Sanofi gains treatments for, among others, Fabry (with Fabrazyme) and Pompe diseases (with Myozyme and Lumizyme). Unlike the pills produced by traditional drug companies, Genzyme’s medicines are made using biological processes and can’t be readily copied by generic-drug makers [Bloomberg].

Nature reports:

Genzyme proved that designing therapies for rare diseases can be profitable. Early on, Genzyme scientists developed Ceredase, an enzyme obtained from human placentas to treat Gaucher's disease, an enzyme-deficiency disorder, and later followed it up with Cerezyme, a similar enzyme grown in mammalian cell cultures. It is Genzyme's expertise with therapeutic enzymes and experience with rare diseases that attracted sanofi.

The pattern has become a familiar one in recent years: a pharmaceutical giant acquires a smaller biotech company as a way of stocking up on new drug candidates. The risk is that the culture clash between a larger, mature firm and its smaller, leaner acquisition can chase away the talent that the acquiring company was hoping to tap…

"No matter what big pharma does, it is different from biotech, and different people are drawn to these two different cultures," says Alison Taunton-Rigby, a former senior vice-president at Genzyme.

For example, when Swiss pharma Roche fully acquired Genentech in 2009, a mass exodus of talent ensued. Despite Roche's assurances that its new acquisition would remain largely independent, many of Genentech's top executives left soon after the purchase was announced – peppering the west coast with biotech start-ups [Nature].

But acquisitions by pharma don’t always sound the death knell for innovation at biotechnology firms, Nature explains:

Some say that Millennium Pharmaceuticals, another Cambridge biotechnology firm, may benefit from its acquisition by Japanese drug maker Takeda in 2008. Millennium had assembled a talented team of scientists, but its approach – to use genomics to fuel drug discovery – had foundered. In this case, the acquisition by Takeda could provide a turnaround by changing the focus or management of the company…

Both companies’ boards are unanimously optimistic.

"This transaction will create a meaningful new growth platform for sanofi-aventis while expanding our footprint in biotechnology,” says Christopher Viehbacher, CEO of sanofi-aventis.

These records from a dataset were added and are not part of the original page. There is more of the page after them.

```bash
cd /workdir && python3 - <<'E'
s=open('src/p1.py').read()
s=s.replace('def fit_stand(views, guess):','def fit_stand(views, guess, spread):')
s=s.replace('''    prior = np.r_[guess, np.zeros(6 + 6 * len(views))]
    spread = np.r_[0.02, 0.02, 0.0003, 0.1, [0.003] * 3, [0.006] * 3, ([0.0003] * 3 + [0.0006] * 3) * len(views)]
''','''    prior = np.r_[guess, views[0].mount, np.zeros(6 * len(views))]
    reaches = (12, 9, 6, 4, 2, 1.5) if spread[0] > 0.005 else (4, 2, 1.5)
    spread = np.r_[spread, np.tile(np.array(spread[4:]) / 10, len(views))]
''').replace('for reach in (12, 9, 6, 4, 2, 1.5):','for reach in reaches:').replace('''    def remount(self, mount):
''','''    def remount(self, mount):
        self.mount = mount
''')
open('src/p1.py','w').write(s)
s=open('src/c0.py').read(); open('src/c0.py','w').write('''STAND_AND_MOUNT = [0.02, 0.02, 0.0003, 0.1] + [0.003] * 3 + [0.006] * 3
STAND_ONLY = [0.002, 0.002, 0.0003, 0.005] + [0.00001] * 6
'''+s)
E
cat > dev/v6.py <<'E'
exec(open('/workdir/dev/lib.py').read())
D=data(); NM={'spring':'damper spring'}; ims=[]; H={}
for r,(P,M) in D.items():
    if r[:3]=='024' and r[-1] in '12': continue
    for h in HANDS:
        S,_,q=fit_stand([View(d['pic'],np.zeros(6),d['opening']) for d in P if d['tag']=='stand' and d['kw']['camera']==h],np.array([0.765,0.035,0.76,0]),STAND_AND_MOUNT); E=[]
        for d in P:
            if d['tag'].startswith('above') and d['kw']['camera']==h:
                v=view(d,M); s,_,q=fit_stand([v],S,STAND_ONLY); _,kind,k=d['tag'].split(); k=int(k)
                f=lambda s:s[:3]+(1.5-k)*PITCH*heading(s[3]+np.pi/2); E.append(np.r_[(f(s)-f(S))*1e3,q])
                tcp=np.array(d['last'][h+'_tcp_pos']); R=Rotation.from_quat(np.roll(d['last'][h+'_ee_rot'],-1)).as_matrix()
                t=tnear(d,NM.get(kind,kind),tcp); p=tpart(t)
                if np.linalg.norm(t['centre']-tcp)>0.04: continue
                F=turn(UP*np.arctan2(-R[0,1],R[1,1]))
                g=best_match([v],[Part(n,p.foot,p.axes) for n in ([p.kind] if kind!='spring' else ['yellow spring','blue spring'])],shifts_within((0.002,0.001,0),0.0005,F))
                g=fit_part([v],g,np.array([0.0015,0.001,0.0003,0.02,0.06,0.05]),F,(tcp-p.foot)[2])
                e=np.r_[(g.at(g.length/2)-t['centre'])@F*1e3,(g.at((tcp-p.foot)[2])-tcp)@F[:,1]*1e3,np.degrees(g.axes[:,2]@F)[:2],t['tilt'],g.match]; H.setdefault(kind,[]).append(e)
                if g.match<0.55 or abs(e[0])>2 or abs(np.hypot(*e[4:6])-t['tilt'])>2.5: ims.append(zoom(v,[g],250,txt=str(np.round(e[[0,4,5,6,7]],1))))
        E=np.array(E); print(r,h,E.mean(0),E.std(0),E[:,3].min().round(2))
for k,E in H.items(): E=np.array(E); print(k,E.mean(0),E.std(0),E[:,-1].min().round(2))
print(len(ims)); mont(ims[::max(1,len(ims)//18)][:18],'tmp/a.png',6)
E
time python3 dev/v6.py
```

Genzyme’s Henri Termeer adds: “We also share an exciting vision of the future, one in which Genzyme and sanofi-aventis grow and innovate by developing breakthrough treatments that change the lives of people with serious diseases.”

According to Bloomberg, the 9-month pursuit began with a $18.5 billion bid and ended with a purchase valuing Genzyme at 4.7 times sales – compared with a median multiple of 4.3 for US drug and biotech companies in the past 5 years.